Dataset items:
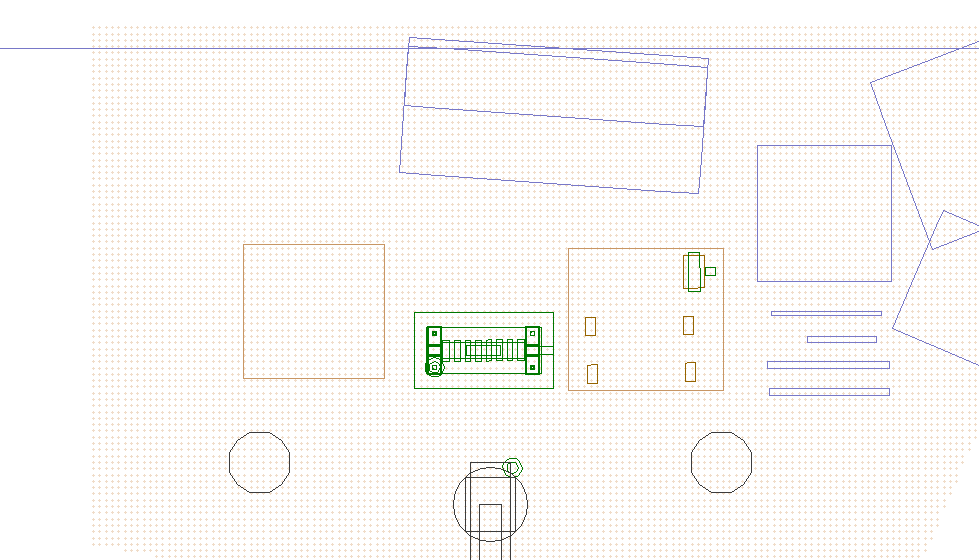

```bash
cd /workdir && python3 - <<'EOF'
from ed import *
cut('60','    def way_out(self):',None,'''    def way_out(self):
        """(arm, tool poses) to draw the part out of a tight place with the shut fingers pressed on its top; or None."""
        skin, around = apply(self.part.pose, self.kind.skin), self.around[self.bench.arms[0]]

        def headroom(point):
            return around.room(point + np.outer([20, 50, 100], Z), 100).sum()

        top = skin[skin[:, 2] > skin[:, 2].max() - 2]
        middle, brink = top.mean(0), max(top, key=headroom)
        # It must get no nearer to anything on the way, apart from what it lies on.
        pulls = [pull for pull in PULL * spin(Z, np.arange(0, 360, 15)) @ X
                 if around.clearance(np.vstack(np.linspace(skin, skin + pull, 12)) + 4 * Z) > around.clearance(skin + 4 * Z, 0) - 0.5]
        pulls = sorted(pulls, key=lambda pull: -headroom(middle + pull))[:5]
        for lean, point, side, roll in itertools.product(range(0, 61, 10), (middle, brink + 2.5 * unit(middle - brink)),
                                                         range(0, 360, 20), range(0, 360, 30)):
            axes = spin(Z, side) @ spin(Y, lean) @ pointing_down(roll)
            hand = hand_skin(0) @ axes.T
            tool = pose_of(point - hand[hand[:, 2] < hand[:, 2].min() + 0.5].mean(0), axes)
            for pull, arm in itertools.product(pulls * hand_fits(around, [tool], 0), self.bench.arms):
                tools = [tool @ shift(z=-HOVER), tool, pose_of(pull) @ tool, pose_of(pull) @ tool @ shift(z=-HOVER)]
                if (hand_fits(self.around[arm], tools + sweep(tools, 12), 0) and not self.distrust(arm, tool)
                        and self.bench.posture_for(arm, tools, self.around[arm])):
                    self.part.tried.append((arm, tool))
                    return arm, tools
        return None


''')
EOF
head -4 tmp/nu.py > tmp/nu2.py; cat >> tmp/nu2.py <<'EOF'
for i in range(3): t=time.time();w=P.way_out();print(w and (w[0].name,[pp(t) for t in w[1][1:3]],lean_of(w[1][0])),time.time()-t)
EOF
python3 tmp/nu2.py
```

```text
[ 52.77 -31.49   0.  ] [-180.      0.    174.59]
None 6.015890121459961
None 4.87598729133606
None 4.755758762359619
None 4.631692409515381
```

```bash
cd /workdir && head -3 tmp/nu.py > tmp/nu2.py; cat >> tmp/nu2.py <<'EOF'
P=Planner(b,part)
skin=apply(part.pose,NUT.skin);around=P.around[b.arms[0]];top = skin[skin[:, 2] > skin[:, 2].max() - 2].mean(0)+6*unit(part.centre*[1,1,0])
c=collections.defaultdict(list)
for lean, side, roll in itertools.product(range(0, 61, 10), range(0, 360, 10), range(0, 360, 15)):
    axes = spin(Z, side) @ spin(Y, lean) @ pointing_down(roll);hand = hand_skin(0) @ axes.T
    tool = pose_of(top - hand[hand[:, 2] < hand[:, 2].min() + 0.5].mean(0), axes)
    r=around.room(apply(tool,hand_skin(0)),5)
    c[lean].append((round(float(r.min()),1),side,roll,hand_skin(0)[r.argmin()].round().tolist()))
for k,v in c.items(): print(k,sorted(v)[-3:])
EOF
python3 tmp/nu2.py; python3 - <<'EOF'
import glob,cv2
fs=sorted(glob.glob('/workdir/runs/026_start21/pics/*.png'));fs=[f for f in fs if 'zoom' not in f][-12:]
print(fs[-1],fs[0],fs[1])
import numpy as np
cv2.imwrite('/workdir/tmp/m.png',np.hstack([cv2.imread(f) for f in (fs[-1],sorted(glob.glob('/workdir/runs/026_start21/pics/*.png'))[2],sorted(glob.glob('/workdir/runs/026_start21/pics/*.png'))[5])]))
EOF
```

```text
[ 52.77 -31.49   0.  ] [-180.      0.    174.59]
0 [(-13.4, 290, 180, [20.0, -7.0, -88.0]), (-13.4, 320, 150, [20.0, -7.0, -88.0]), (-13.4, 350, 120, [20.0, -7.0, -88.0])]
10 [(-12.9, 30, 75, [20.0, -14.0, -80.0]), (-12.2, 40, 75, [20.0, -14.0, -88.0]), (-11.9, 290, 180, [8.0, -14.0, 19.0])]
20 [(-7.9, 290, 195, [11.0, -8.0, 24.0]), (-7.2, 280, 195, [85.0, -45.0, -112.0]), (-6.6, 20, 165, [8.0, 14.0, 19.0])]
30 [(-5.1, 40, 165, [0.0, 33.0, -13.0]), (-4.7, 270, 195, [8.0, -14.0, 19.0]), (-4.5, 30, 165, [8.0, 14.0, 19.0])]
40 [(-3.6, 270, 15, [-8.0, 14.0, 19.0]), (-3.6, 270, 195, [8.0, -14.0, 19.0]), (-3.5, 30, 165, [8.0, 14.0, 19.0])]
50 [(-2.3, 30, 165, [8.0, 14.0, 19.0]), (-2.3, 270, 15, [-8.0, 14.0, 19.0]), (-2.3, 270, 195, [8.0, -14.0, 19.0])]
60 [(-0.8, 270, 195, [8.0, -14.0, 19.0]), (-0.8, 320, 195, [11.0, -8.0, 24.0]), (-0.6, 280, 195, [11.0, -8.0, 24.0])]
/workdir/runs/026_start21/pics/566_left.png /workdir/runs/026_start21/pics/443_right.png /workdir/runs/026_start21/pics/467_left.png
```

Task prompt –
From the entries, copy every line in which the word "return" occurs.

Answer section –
            return around.room(point + np.outer([20, 50, 100], Z), 100).sum()
                    return arm, tools
        return None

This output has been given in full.